SBPC das contradições... Oito milhões e uma megaestrutura, enquanto os alunos comem qualquer coisa na rua, com os parcos 22 reais reservador por noite para jantar. Para quem nunca participou de um evento desta magnitude pode ser interessante pela experiência, mas de resto... Não mudou nada. Fico pensando quanta coisa poderia ter sido feita com todo este dinheiro. Passado o "carnaval" da ciência, recordamo-nos que não temos laboratórios, que professor treina anamnese deitando aluno sobre carteiras, que não temos R.U., que a verba para os auxílios é parca, que queremos debater os "rumos da ciência", mas não conseguimos levar um debate de cabo a rabo no CONSUNI... Tudo se protela, tudo se varre para baixo do tapete. Pensemos grande agindo pequeno, façamos inclusão excluindo boa parte dos alunos, sejamos vanguardístas com cabeças retrógradas, tentemos resolver os problemas da Bahia, do país, sem nem ao menos resolver o desfalque do corpo docente, falemos de humildade enquanto humilhamos o aluno ou o colega... Façamos tudo igual diariamente, enquanto aguardamos um resultado diferente. A SBPC é a materialização da nossa arrogância e ignorância.
Lembremos ainda, que a própria SBPC e seus doutores de feições graves, "comeu e bebeu da nossa comida", e saiu falando mal, com nota à imprensa e tudo.
Somos assim! Somos kitsch, somos panis et circenses, somos inovadoramente óbvios! Somos a UFSB! Palmas para nós!!

May disse...

Estive tão envolvida na SBPC Indígena que mal circulei pela ExpoTec ou participei como ouvinte de mesas e conferências fora de nosso espaço. Assim, não posso avaliar o que houve de kitsch ou de espetaculoso na montagem do evento para além da impressão de enormidade na quantidade de posters ou de stands pagos que vi.
Mas posso falar sobre o que vi e ouvi com profundidade. No espaço da SBPC Indígena houve mesas redondas e conferências muito importantes. Importantes tanto para o movimento indígena local, que articulou antigas e jovens lideranças, como para a UFSB, muito jovem e novata na região, que precisava se articular com os 45 anos de trabalho pregresso. Não há como se construir uma antropologia séria sem essa articulação justa e digna com o protagonismo dos Pataxó, dos Pataxó Hahahãe e dos Tupinambá. Sem tirarmos o chapéu para os predecessores, não ha como se construir um trabalho sério na universidade que nasce, embalados por alguma ilusão de se estar inventando a roda, o politicamente correto, ou o próprio índio. Como ponto de partida, a UFSB precisa reconhecer os trabalhos da UFBA, do IFBA, da UNEB, e principalmente, dos Pataxó, na região. Enfim, não há como criar um programa de antropologia, formar antropólogos ou nos engajarmos em um movimento que vem se desenvolvendo há décadas, sem humildade e seriedade.
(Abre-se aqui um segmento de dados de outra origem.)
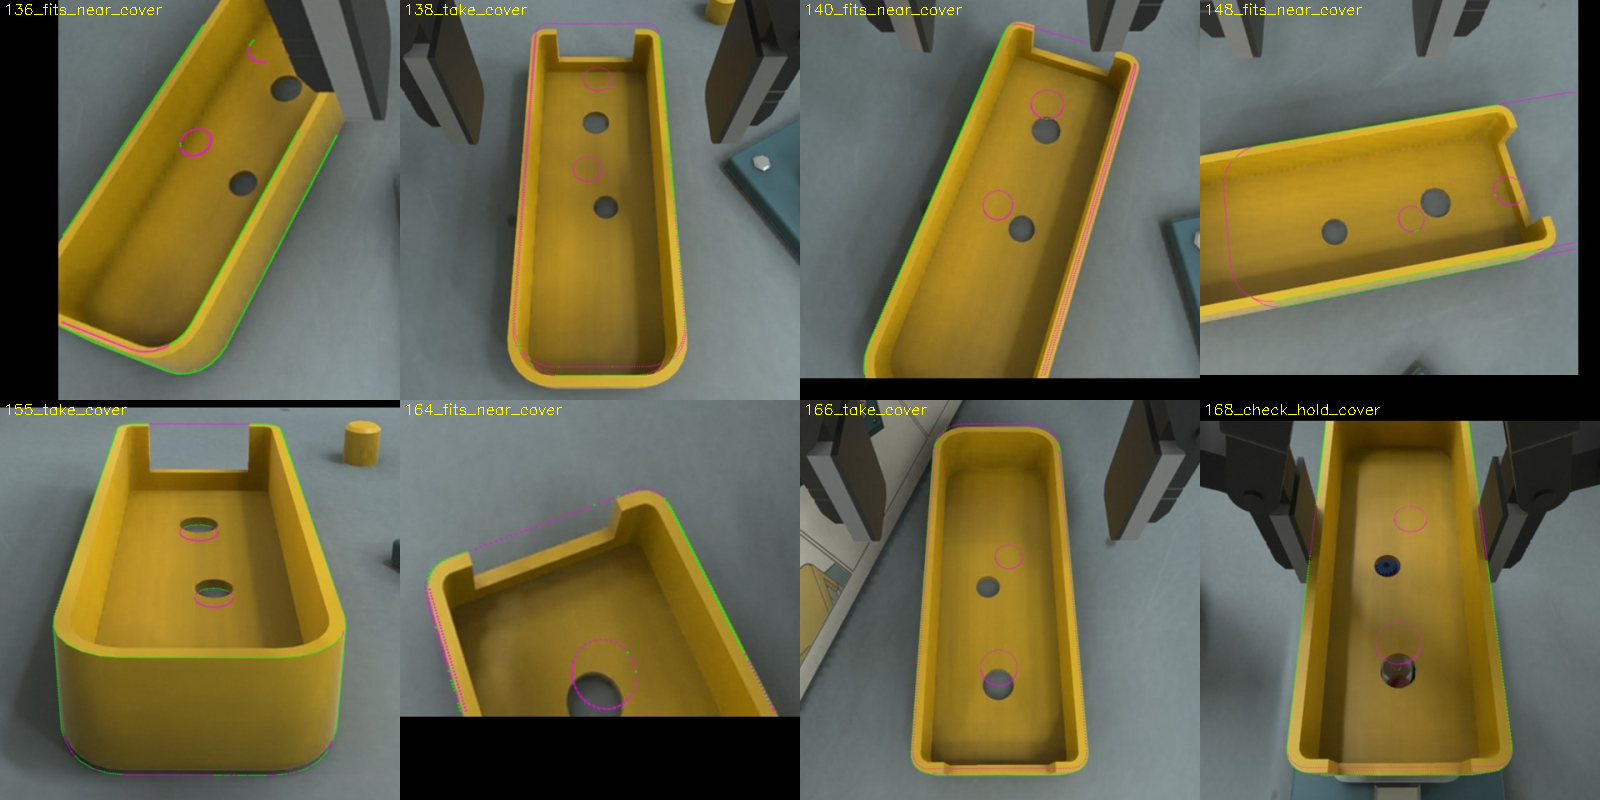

E nisso, não duvido que tenhamos acertado e agradeço muito a Caroso por ter possibilitado esse protagonismo da comissão. Finalmente, foi uma pena que não tenhamos tido a presença de mais docentes no nosso evento paralelo. Os interessados nessa luta puderam se informar com qualidade nos quiosques-kijemes, que - pelo menos pelos indígenas que lá estiveram - não foram vistos como kitsch mas sim como um espaço qualificado que dignifica sua presença na universidade.

No mais, a reflexão crítica é sempre válida e talvez possamos extrair algumas lições desta. Talvez o entusiasmo de marketing de nossa jovem instituição pudesse ser amadurecido por alguma dose de sobriedade... talvez tais eventos (que certamente diminuirão nos tempos vindouros) possam ser pensados de forma a serem menos caros. Não estou em posição de avaliar se este congresso científico tem menos importância no estímulo ao trabalho de jovens acadêmicos do que nas reuniões bianuais da ABA, em minha área, nas quais essa importância é vital e fundamental. Enfim, havia um tanto mais do que circo, em operação, na SBPC em Porto Seguro.


E, finalmente, o protagonismo da SBPC na resistência a Belo Monte e outras bandeiras de luta da sociedade brasileira não pode ser descartado, embora se possa e deva - sim - questionar suas tomadas de posição a cada gestão.

Anônimo disse...

Um texto esquizofrênico, mentiroso e mal escrito! Crítica rasa, baseada em achismos e sem um pingo de olhar holistico.